Although tanker owners and operators will see reduced volumes of oil to transport from oil producers to oil-importing countries, the oil shipping industry expects its business to be supported through the end of the year by the most sought-after ‘commodity’ these days—storage space. 
 
Floating storage around the world is at an all-time high as traders have been booking tankers to use as floating storage to take advantage of the contango market structure and sell the crude oil at a later date when prices are higher.
 
According to shipping sources who spoke to Reuters, there were a record 160 million barrels of oil stashed on floating storage in mid-April, double the volume of oil stored on ships at the start of the month.
 
Supertanker owners were the early winners in the Saudi price war, the demand destruction, and the following record-high global oil glut.

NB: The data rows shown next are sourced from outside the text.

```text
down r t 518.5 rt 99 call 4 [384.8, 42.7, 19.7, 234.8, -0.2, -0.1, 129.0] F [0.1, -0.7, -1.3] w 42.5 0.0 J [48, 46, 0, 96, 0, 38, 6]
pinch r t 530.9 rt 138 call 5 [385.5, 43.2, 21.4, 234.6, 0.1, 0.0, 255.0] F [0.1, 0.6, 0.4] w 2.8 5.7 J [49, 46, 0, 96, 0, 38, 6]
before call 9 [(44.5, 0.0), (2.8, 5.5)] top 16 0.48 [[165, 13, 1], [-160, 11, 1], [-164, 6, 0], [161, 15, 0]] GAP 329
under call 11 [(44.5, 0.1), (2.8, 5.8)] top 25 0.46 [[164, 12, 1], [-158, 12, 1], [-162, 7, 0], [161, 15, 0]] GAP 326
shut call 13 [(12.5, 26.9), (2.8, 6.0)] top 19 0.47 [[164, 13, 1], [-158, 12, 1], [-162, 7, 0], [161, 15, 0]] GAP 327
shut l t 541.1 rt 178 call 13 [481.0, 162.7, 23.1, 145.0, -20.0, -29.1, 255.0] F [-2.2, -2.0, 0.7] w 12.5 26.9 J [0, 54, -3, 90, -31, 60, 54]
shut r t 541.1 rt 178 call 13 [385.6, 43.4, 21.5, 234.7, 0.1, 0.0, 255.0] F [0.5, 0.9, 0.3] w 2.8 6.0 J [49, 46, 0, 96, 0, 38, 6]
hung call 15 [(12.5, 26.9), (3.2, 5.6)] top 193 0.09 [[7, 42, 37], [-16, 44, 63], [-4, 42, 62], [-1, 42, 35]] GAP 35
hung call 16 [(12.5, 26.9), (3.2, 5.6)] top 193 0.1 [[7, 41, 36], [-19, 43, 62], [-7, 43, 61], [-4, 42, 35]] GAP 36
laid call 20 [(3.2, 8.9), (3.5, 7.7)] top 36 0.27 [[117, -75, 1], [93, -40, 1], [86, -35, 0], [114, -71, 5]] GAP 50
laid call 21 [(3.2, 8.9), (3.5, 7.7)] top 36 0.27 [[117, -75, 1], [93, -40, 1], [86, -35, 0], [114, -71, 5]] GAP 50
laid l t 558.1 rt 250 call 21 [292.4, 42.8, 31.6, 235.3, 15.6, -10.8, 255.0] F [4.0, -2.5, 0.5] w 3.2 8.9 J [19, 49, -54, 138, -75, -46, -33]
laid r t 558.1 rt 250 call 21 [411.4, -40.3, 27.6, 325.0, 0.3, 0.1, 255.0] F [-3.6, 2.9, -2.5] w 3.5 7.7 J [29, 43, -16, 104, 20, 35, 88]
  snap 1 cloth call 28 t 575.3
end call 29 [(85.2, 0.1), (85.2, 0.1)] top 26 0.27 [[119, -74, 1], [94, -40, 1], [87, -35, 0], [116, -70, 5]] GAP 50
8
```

Shipping companies had a field day with Saudi Aramco booking tankers en masse to flood the market with oil, and with traders scrambling to charter tankers for floating storage to sell at higher prices later.
 
The OPEC+ deal to cut production by 9.7 million bpd in May and June, and then ease those cuts to a total of 7.7 million bpd until December 2020, is set to lower demand for crude oil transportation until the end of the year, according to Lloyd's List.
 
The frantic hunt for storage is currently supporting tanker rates, but “the oil tanker demand outlook from second half of this year until 2022 has deteriorated significantly from lowered oil supply and an upcoming destocking cycle,” Joakim Hannisdahl, analyst at Norwegian investment bank Cleaves Securities, said, as quoted by Lloyd’s.